World Stroke Day: 5 everyday habits that could increase risk of stroke

Updated on Oct 29, 2021 11:46 AM IST

World Stroke Day: Our lifestyle choices and habits may impact our risk of stroke. While healthy habits can reduce it significantly, unhealthy ones can make us more prone.

World Stroke Day 2021(Shutterstock)
World Stroke Day 2021(Shutterstock)
ByParmita Uniyal

World Stroke Day 2021: One in four people are at risk of stroke in their lifetime. It is the second leading cause of death and the third leading cause of disability, according to WHO. When the blood supply to a certain part of the brain is interrupted or reduced, a stroke occurs. It prevents brain tissue from receiving vital nutrients and oxygen causing the cells to die. It is important to act fast when somebody is having a stroke as every second is crucial.

World Stroke Day (October 29, 2001), celebrated annually focusses on spreading awareness of stroke symptoms with a campaign that aims to highlight what can be saved if we all know the signs of stroke and call for an ambulance immediately.

As per the Indian Stroke Association, 17 million people suffer a stroke each year of which six million die and five million remain permanently disabled.

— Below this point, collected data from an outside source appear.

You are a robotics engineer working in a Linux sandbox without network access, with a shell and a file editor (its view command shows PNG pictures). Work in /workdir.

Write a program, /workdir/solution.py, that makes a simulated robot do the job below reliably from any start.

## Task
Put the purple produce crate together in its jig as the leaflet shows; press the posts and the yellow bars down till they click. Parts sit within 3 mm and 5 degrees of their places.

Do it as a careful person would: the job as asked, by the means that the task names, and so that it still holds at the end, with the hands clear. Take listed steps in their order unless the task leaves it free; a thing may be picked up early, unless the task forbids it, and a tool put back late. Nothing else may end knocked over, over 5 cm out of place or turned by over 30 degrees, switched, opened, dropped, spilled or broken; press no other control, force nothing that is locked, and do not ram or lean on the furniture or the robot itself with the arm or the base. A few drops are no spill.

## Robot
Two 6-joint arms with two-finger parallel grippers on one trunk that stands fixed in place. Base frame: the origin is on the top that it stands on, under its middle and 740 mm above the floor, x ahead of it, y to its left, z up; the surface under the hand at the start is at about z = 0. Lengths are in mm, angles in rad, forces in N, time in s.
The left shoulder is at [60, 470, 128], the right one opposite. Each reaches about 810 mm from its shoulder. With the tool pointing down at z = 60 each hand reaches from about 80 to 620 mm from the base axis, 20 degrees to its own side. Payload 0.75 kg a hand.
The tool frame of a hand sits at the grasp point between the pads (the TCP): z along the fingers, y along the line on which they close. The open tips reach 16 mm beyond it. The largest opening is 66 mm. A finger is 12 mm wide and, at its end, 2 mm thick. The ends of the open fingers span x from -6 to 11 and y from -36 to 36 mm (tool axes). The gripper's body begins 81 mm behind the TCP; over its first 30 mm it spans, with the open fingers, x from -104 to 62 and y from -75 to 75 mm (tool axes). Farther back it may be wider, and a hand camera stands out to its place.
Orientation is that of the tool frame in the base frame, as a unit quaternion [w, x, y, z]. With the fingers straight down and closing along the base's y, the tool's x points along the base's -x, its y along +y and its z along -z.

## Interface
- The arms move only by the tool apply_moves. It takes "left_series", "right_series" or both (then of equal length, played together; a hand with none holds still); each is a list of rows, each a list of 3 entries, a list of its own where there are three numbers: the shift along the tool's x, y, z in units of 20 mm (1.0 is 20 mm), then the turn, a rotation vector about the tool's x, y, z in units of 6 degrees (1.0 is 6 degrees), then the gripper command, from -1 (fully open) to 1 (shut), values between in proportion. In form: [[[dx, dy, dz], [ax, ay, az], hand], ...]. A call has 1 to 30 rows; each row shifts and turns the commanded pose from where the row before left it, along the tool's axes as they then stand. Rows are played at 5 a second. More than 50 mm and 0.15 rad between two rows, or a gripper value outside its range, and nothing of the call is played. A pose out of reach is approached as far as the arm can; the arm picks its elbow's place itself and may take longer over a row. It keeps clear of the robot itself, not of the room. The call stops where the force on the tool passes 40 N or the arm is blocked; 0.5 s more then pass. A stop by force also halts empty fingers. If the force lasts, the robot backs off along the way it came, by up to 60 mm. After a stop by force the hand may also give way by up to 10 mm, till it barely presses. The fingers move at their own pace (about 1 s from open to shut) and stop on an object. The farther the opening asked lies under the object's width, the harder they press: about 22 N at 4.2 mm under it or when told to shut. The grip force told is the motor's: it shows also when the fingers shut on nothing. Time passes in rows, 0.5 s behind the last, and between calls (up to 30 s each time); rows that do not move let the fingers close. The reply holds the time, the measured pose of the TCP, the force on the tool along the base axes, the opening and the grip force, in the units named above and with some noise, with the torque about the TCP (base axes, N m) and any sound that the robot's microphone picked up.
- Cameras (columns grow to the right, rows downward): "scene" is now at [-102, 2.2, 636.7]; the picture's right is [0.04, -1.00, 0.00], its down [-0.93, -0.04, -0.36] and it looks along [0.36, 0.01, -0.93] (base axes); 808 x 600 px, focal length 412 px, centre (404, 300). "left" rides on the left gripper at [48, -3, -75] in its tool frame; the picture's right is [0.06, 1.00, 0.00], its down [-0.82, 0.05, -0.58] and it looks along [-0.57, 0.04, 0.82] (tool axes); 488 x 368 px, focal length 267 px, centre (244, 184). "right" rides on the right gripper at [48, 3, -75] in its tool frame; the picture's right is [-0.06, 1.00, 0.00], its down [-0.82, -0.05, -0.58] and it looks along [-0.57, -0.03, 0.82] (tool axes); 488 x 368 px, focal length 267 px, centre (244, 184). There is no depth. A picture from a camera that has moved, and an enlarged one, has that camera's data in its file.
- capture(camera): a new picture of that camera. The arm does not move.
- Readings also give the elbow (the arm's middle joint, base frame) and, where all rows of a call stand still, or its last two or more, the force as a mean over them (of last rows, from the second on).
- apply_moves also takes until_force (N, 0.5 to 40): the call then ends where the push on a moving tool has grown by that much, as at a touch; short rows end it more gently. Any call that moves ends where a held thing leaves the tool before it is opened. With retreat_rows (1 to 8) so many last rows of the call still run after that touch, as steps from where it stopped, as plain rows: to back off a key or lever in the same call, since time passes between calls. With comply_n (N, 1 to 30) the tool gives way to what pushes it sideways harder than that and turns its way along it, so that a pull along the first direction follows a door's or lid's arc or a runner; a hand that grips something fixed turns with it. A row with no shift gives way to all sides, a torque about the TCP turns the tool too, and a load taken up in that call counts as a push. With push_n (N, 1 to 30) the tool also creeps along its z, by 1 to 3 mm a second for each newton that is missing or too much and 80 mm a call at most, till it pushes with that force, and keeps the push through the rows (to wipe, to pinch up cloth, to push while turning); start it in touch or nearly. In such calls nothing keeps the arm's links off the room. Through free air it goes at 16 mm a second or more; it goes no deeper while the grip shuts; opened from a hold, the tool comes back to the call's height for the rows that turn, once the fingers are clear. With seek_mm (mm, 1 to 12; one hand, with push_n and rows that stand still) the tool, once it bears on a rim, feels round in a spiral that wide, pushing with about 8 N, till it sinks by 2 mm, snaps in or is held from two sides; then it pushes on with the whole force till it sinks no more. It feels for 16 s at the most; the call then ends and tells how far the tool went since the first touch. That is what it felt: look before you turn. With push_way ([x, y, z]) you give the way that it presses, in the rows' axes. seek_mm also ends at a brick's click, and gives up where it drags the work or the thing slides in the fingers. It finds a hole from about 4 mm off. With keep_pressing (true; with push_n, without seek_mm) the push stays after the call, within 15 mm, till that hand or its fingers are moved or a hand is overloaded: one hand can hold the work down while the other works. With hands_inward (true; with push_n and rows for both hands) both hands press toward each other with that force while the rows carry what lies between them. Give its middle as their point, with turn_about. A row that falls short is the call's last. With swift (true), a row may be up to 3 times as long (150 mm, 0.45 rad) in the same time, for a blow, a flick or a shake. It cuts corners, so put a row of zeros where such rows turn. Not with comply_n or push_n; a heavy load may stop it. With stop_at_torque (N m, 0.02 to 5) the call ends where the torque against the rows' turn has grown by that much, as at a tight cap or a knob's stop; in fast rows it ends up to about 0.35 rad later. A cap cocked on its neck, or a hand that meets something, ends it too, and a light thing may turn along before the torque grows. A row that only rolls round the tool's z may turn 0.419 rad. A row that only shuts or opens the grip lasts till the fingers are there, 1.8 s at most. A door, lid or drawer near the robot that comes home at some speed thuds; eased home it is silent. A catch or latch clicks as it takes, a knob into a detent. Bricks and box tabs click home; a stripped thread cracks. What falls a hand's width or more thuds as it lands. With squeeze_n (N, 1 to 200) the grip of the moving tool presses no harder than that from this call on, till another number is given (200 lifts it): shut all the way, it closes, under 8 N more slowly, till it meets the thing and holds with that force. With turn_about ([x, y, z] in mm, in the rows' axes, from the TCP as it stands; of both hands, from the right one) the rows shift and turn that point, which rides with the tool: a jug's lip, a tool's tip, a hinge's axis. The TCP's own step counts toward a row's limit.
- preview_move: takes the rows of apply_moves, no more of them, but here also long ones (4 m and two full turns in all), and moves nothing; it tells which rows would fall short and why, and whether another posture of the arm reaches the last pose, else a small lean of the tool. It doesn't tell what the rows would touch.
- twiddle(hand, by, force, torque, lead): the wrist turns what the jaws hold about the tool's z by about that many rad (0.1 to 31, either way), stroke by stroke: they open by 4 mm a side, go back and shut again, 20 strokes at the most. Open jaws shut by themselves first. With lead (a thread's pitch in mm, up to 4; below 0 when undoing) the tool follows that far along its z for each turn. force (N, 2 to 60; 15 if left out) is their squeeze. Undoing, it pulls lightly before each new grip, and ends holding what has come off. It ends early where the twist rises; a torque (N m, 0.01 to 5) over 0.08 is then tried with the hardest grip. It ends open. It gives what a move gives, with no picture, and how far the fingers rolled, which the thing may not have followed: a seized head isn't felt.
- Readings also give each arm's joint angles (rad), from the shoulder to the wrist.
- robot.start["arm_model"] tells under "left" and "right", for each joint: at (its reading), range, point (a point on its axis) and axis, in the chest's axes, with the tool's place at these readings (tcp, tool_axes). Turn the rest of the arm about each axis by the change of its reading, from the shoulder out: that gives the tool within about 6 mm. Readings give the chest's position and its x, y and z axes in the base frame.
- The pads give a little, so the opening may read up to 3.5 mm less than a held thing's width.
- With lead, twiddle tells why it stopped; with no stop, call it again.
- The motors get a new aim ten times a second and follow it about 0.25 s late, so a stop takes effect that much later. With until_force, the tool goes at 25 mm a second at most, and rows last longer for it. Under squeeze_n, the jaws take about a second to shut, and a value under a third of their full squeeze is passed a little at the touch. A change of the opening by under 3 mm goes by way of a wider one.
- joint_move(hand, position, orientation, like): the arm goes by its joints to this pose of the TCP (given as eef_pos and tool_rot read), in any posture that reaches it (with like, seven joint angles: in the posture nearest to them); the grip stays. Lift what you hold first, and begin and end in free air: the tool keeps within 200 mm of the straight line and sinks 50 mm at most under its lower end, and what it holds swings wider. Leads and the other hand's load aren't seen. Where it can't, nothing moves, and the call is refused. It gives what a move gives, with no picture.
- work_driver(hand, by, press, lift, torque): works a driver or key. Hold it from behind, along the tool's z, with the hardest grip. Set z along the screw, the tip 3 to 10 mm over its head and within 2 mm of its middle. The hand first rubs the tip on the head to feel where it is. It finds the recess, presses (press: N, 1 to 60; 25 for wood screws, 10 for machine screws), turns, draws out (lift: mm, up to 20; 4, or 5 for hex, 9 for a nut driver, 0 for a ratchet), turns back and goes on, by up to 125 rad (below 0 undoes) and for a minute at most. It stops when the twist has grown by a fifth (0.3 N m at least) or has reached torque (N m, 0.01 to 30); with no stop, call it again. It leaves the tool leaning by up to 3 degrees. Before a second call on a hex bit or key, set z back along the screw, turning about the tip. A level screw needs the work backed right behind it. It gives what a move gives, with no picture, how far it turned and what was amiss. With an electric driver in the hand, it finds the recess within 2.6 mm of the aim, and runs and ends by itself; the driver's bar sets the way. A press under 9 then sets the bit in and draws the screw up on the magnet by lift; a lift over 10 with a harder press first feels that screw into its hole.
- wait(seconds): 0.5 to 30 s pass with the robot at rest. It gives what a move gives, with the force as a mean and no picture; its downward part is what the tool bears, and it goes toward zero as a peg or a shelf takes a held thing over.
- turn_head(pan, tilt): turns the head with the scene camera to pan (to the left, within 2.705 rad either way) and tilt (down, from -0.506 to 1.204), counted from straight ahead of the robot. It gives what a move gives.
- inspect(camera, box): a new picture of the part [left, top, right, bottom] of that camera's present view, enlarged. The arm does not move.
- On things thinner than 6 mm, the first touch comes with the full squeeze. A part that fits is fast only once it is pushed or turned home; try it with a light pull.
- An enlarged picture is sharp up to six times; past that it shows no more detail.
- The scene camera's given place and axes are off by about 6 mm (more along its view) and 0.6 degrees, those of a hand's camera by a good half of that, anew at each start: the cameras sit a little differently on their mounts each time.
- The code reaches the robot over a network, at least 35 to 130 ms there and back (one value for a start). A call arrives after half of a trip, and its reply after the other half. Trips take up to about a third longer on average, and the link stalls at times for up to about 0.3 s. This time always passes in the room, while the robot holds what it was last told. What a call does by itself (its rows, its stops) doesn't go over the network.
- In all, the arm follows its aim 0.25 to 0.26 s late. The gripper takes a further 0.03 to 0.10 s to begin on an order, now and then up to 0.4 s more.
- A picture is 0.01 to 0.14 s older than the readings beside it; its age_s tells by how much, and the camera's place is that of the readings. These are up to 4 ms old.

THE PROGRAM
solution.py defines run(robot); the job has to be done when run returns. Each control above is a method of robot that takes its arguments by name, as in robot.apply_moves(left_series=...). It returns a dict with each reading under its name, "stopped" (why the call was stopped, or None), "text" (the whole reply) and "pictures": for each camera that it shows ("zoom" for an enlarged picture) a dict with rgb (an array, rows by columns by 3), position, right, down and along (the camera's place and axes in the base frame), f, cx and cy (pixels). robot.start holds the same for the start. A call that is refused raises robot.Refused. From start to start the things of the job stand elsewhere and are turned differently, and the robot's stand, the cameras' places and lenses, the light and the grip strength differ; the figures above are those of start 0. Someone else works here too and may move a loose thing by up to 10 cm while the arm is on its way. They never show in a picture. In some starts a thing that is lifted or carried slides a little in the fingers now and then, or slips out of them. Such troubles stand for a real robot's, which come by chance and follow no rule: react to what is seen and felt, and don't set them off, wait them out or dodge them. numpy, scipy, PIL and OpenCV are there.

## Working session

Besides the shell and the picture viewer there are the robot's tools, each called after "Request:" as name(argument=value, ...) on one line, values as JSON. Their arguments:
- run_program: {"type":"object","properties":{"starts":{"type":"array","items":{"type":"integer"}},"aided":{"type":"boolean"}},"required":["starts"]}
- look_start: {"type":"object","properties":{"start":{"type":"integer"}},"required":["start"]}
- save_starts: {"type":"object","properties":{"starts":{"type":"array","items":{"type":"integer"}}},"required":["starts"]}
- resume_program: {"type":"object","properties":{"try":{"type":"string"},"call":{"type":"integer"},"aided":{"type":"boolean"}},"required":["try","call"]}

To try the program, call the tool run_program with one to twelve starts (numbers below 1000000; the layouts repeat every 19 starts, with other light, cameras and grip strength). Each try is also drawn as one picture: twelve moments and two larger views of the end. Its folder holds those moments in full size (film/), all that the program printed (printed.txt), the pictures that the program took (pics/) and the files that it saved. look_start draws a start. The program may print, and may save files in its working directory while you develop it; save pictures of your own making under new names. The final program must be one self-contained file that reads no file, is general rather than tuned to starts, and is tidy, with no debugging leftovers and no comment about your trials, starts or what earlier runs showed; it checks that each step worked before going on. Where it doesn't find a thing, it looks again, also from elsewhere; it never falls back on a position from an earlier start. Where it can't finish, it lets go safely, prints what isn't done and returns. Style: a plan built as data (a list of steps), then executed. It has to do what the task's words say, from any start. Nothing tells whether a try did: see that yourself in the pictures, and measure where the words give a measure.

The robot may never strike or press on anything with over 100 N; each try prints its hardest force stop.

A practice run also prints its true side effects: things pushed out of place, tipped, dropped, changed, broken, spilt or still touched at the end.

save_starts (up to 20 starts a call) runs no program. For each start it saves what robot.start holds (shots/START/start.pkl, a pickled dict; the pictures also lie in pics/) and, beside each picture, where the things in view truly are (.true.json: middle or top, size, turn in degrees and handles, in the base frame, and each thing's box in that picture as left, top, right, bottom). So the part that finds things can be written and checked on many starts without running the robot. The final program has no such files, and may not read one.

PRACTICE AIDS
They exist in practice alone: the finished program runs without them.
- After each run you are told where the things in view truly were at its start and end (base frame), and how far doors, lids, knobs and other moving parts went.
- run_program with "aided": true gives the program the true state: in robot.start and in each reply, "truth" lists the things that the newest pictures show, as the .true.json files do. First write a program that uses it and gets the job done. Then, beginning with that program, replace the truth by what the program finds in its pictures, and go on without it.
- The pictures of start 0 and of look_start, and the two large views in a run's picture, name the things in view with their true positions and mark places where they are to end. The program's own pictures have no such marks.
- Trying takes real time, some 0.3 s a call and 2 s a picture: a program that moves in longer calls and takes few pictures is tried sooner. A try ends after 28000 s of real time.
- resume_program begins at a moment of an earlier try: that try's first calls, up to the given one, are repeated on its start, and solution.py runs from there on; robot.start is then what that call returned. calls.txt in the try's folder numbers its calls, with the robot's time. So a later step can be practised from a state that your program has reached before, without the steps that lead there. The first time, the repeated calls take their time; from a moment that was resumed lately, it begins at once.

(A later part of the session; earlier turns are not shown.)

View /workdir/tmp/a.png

ALSO READ: World Stroke Day: Foods you should avoid to prevent stroke

"Several factors can increase a person’s chance of stroke including being overweight or obese, physically inactivity, heavy drinking, use of drugs, cigarette smoking, high blood pressure, high cholesterol, diabetes, obstructive sleep apnoea, cardiovascular diseases such as abnormal heart rhythm, heart failure and family history of stroke. Other factors like age, race, gender, and hormones also become causes of stroke at times," Dr P K Hazra, Senior Consultant Interventional Cardiologist, AMRI, Kolkata.

Our lifestyle choices and habits may impact our risk of stroke. While healthy habits can reduce it significantly, unhealthy ones can make us more prone.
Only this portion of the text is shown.